Mubarak ruled Egypt for 30 years until he was ousted following mass protests in 2011.

He was arrested in April 2011, two months after stepping down, and was in prison and military hospitals until 2017, when he was freed after being cleared of charges of ordering the killing of protesters.

CAIRO: Hosni Mubarak, who became Egypt’s longest-serving ruler in more than 150 years before being forced from office by a popular uprising, has died. He was 91.

His death was announced yesterday by state TV. No cause was mentioned, although his family recently said he’d been hospitalis­ed.

Dubbed the “pharaoh” by his detractors, Mubarak had ruled for 30 years and was widely accepted to be preparing his younger son Gamal as successor when the Arab Spring surged into Cairo in January 2011. After 18 days of mass protests, he was gone, his image of an all-powerful ruler shredded.

Mubarak attended his trial for the killing of more than 850 protesters by security forces in the final days of his regime in a hospital bed and faced other serious charges, but was only found guilty of fraud and avoided serving additional time in jail.

Mubarak was born on May 4, 1928, in Kafr El Meselha in the Nile Delta. Opting for a military career when Egypt was still a monarchy, he entered the Air Force Academy in 1950. Four years later, King Farouk was overthrown in a coup led by Gamal Abdel Nasser.

In 1964, Mubarak was appointed head of the Egyptian military delegation to the Soviet Union, the sole supplier of weapons to Nasser’s regime. From 1967 to 1972, he served as air force chief of staff, became deputy minister for military affairs and was promoted to air marshal after the 1973 Arab-Israel war.

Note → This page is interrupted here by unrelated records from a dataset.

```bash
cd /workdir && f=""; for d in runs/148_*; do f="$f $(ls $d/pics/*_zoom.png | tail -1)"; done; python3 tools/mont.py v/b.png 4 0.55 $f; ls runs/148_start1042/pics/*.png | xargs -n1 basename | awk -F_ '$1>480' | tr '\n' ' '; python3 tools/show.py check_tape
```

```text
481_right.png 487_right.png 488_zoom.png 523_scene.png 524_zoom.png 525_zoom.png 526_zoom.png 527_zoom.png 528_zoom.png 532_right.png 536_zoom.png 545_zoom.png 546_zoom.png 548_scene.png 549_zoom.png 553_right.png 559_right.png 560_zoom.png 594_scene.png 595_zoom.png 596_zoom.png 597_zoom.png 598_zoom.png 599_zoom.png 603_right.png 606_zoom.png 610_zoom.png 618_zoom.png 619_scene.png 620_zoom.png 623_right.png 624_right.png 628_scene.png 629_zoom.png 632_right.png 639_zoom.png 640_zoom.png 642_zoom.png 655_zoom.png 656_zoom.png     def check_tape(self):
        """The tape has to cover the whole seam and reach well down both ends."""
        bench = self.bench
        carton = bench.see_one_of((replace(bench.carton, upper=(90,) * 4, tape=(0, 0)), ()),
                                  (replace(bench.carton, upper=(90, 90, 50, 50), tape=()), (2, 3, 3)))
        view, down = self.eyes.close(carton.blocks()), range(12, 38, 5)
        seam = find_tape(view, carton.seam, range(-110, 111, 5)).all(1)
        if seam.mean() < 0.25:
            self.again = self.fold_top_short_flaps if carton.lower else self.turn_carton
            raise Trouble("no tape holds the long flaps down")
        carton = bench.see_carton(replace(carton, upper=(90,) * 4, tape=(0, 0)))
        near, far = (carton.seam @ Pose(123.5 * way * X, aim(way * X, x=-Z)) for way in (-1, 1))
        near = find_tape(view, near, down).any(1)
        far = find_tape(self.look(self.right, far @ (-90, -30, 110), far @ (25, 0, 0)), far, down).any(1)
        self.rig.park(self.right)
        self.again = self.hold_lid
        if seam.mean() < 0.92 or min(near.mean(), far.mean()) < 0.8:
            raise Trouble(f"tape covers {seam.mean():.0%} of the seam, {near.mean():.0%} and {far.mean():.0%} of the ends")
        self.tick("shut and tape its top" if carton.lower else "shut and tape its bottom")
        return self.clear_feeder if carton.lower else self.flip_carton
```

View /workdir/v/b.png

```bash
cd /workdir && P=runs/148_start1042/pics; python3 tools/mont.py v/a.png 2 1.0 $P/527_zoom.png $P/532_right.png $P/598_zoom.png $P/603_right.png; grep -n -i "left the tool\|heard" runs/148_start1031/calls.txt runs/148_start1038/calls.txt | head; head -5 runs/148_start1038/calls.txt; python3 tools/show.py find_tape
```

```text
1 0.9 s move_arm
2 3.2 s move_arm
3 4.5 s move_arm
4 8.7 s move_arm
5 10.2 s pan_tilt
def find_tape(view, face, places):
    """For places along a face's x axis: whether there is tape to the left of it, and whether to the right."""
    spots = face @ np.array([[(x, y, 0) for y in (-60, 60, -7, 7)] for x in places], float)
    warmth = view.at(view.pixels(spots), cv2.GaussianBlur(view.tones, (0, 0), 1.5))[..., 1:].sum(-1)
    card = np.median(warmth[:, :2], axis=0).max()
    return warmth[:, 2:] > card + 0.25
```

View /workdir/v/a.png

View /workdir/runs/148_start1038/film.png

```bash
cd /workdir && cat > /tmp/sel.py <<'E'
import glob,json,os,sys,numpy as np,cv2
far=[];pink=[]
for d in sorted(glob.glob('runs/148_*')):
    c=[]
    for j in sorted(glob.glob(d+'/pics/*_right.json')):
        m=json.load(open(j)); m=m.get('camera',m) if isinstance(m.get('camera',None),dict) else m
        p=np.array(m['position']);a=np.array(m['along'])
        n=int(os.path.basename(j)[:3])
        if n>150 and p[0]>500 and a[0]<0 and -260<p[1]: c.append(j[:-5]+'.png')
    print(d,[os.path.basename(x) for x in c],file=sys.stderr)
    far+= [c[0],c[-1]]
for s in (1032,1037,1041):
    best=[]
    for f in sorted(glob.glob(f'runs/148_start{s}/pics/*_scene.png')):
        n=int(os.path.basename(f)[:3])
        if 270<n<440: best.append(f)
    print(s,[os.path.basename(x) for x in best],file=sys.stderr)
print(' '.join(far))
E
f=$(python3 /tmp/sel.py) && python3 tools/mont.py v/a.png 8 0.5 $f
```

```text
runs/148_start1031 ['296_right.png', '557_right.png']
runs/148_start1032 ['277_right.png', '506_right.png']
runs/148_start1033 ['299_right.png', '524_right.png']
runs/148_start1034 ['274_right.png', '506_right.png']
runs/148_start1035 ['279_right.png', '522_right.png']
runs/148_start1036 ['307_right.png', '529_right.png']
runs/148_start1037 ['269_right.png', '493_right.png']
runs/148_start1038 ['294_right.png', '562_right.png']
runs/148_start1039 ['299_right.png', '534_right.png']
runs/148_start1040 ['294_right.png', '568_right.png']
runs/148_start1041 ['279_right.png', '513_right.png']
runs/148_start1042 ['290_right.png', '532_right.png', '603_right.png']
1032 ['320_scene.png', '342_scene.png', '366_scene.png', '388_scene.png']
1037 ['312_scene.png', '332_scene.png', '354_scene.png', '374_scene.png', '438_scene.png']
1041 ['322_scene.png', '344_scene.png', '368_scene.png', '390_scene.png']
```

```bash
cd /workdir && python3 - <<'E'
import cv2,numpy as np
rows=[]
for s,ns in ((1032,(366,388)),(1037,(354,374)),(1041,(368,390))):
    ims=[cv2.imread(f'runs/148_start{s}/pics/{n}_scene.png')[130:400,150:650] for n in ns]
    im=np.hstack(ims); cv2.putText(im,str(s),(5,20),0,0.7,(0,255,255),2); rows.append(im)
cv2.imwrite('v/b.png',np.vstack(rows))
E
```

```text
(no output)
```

After Nasser’s death, Egypt was led by President Anwar Sadat, who appointed Mubarak as vice president in April 1975, effectivel­y designatin­g him as heir apparent. That succession came earlier than expected, with Sadat gunned down on Oct 6, 1981.

Critics saw him as out of touch with most Egyptians — embracing the elite while the poor were left to grapple with an inflation rate that reached more than 20% in 2008. His supporters blamed explosive population growth and the economic mismanagem­ent of past administra­tions for the ills of a nation that grew to 85 million people by the time of Mubarak’s ouster.

Mubarak never backtracke­d on the diplomatic rapprochem­ent with Israel, though his only visit to the Jewish state was for the funeral of Israeli Prime Minister Yitzhak Rabin in 1995. He managed to restore links with Arab rulers who were enraged by Sadat’s decision to sign a peace treaty with Israel.

“There isn’t among us anyone who wants to take the region back to the destructio­n of war or to the phase of no war and no peace,” he told Arab leaders in 1996. “We are determined to struggle for peace until the end.”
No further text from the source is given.